St. Louis, Oct. 15, 1999 - For the first time, scientists have monitored the comings and goings of a membrane protein in living animals. They found that a muscle protein that receives messages from nerve fibers skulks away if ignored. This may explain why withdrawal of neuromuscular blocking agents sometimes is fatal to patients who have been on respirators. And it supports the idea that learning involves rapid molecular changes at cellular junctions in the brain.

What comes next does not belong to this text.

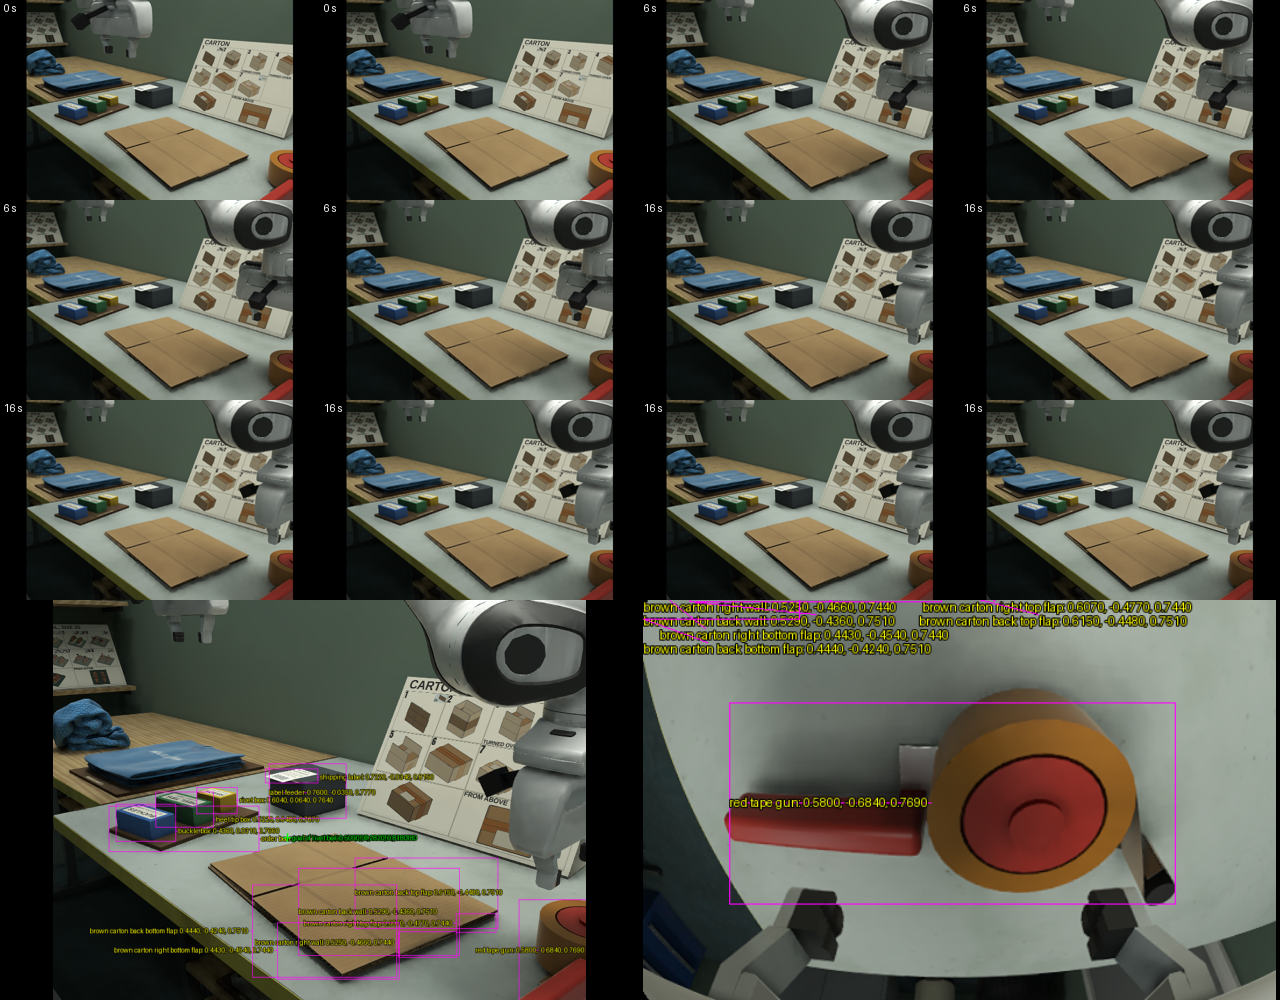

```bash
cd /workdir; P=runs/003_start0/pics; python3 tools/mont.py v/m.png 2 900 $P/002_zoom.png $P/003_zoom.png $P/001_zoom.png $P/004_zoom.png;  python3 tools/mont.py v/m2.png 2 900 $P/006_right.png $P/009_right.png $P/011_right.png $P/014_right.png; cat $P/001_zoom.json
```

"Our study shows that activity in the nervous system has a surprisingly rapid effect on the structure of synapses" the structures where nerve cells communicate with their targets," says Jeff W. Lichtman, M.D., Ph.D., head of the research team.
Lichtman is a professor of neurobiology at Washington University School of Medicine in St. Louis. He and his colleagues report their findings in the Oct. 15 issue of Science. Postdoctoral fellow Mohammed Akaaboune, Ph.D., is first author of the paper, which is accompanied by a commentary from Miriam M. Salpeter, Ph.D., of Cornell University.
Neuromuscular synapses connect nerve terminals to muscle fibers. When the nerve terminal releases a chemical signal called acetylcholine, protein molecules on the muscle fiber's surface bind the acetylcholine and initiate a chain of events that lead to muscle contraction. These protein molecules, called acetylcholine receptors, huddle under the nerve terminal so they are in the best place to receive the chemical signal.
For many years, Lichtman's group has used a fluorescent form of bungarotoxin to light up acetylcholine receptors in living animals. This constituent of snake venom permanently combines with the receptors, putting muscles out of action. In 1996, a researcher in Lichtman's lab, Stephen G. Turney, figured out how to use this labeling technique to measure the amount of acetylcholine receptor protein at individual synapses.